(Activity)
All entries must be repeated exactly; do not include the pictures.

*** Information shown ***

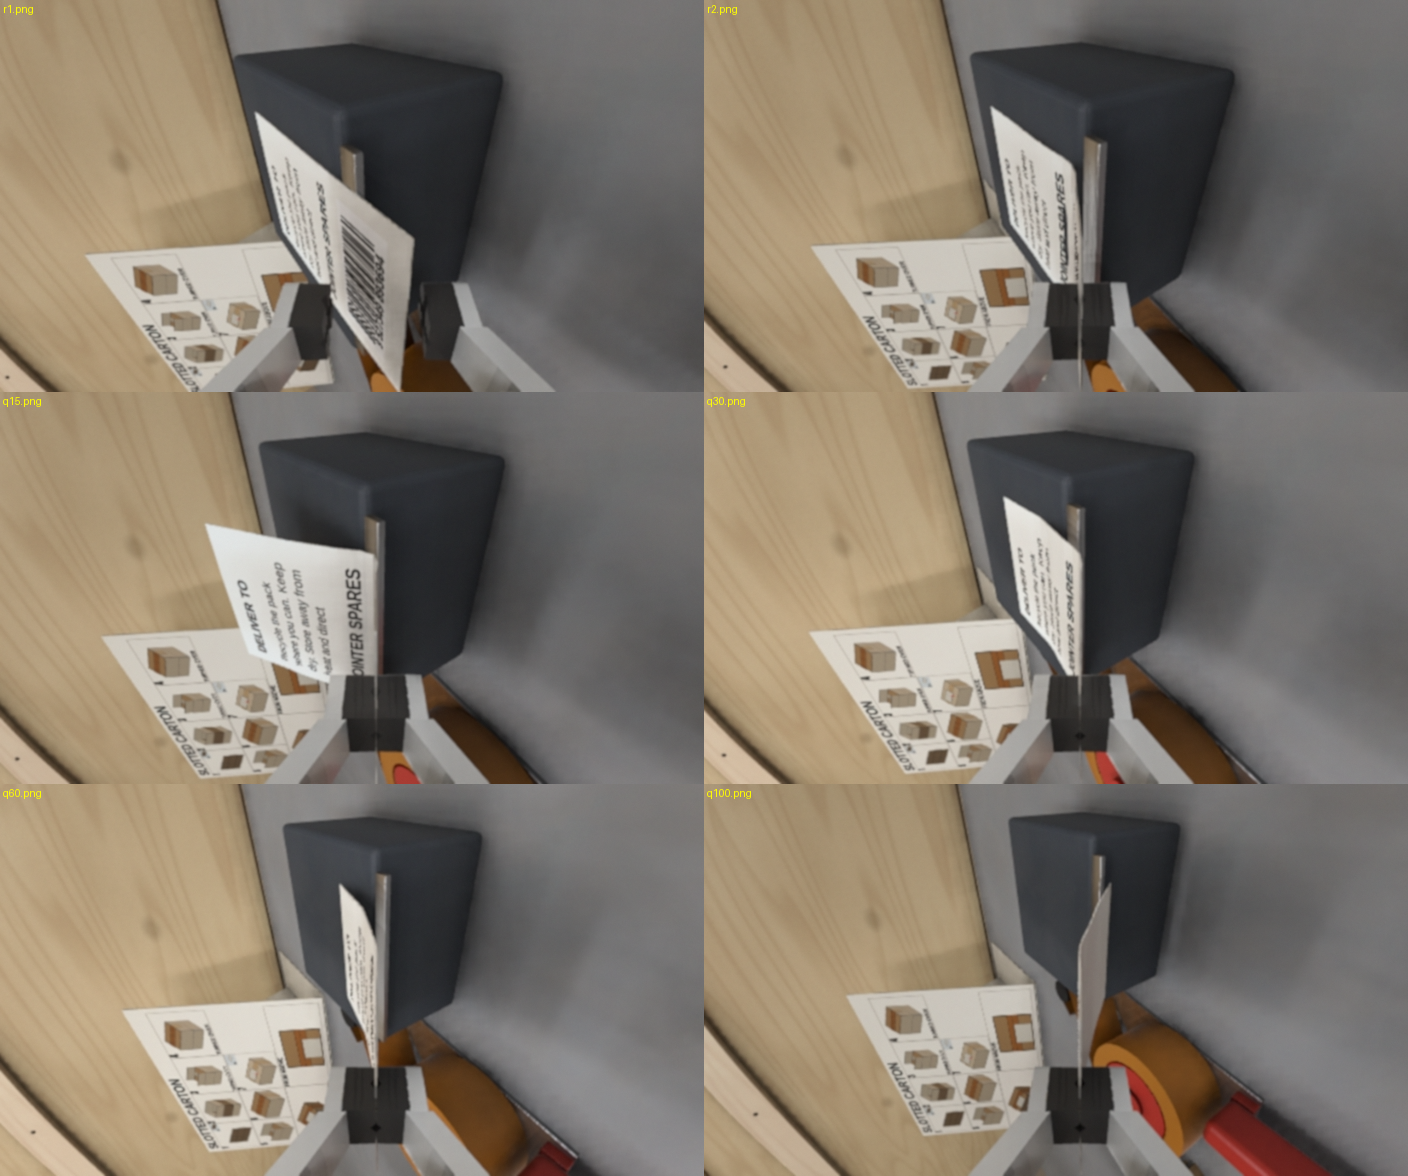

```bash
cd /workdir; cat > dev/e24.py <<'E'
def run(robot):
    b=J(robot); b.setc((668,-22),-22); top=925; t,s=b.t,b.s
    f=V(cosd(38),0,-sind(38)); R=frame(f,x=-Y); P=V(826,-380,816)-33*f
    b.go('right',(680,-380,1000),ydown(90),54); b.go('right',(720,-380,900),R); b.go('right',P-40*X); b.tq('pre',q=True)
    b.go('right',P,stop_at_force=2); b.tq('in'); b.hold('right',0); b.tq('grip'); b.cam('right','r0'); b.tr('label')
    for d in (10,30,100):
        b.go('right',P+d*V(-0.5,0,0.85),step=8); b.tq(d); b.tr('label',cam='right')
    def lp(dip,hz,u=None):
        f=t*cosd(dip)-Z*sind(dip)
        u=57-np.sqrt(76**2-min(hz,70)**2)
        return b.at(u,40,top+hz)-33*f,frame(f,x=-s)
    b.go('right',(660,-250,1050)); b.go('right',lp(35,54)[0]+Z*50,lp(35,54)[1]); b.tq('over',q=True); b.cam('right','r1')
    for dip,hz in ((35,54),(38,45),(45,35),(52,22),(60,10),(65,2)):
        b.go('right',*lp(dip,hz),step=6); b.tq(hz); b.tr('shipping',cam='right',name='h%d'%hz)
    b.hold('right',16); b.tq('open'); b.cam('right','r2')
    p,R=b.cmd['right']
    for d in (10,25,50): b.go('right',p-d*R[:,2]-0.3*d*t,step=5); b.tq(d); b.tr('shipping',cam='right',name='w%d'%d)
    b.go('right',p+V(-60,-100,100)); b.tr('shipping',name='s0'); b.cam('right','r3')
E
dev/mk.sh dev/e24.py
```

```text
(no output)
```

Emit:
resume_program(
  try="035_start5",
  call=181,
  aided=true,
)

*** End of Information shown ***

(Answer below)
```bash
cd /workdir; cat > dev/e24.py <<'E'
def run(robot):
    b=J(robot); b.setc((668,-22),-22); top=925; t,s=b.t,b.s
    f=V(cosd(38),0,-sind(38)); R=frame(f,x=-Y); P=V(826,-380,816)-33*f
    b.go('right',(680,-380,1000),ydown(90),54); b.go('right',(720,-380,900),R); b.go('right',P-40*X); b.tq('pre',q=True)
    b.go('right',P,stop_at_force=2); b.tq('in'); b.hold('right',0); b.tq('grip'); b.cam('right','r0'); b.tr('label')
    for d in (10,30,100):
        b.go('right',P+d*V(-0.5,0,0.85),step=8); b.tq(d); b.tr('label',cam='right')
    def lp(dip,hz,u=None):
        f=t*cosd(dip)-Z*sind(dip)
        u=57-np.sqrt(76**2-min(hz,70)**2)
        return b.at(u,40,top+hz)-33*f,frame(f,x=-s)
    b.go('right',(660,-250,1050)); b.go('right',lp(35,54)[0]+Z*50,lp(35,54)[1]); b.tq('over',q=True); b.cam('right','r1')
    for dip,hz in ((35,54),(38,45),(45,35),(52,22),(60,10),(65,2)):
        b.go('right',*lp(dip,hz),step=6); b.tq(hz); b.tr('shipping',cam='right',name='h%d'%hz)
    b.hold('right',16); b.tq('open'); b.cam('right','r2')
    p,R=b.cmd['right']
    for d in (10,25,50): b.go('right',p-d*R[:,2]-0.3*d*t,step=5); b.tq(d); b.tr('shipping',cam='right',name='w%d'%d)
    b.go('right',p+V(-60,-100,100)); b.tr('shipping',name='s0'); b.cam('right','r3')
E
dev/mk.sh dev/e24.py
```

```text
(no output)
```

Emit:
resume_program(
  try="035_start5",
  call=181,
  aided=true,
)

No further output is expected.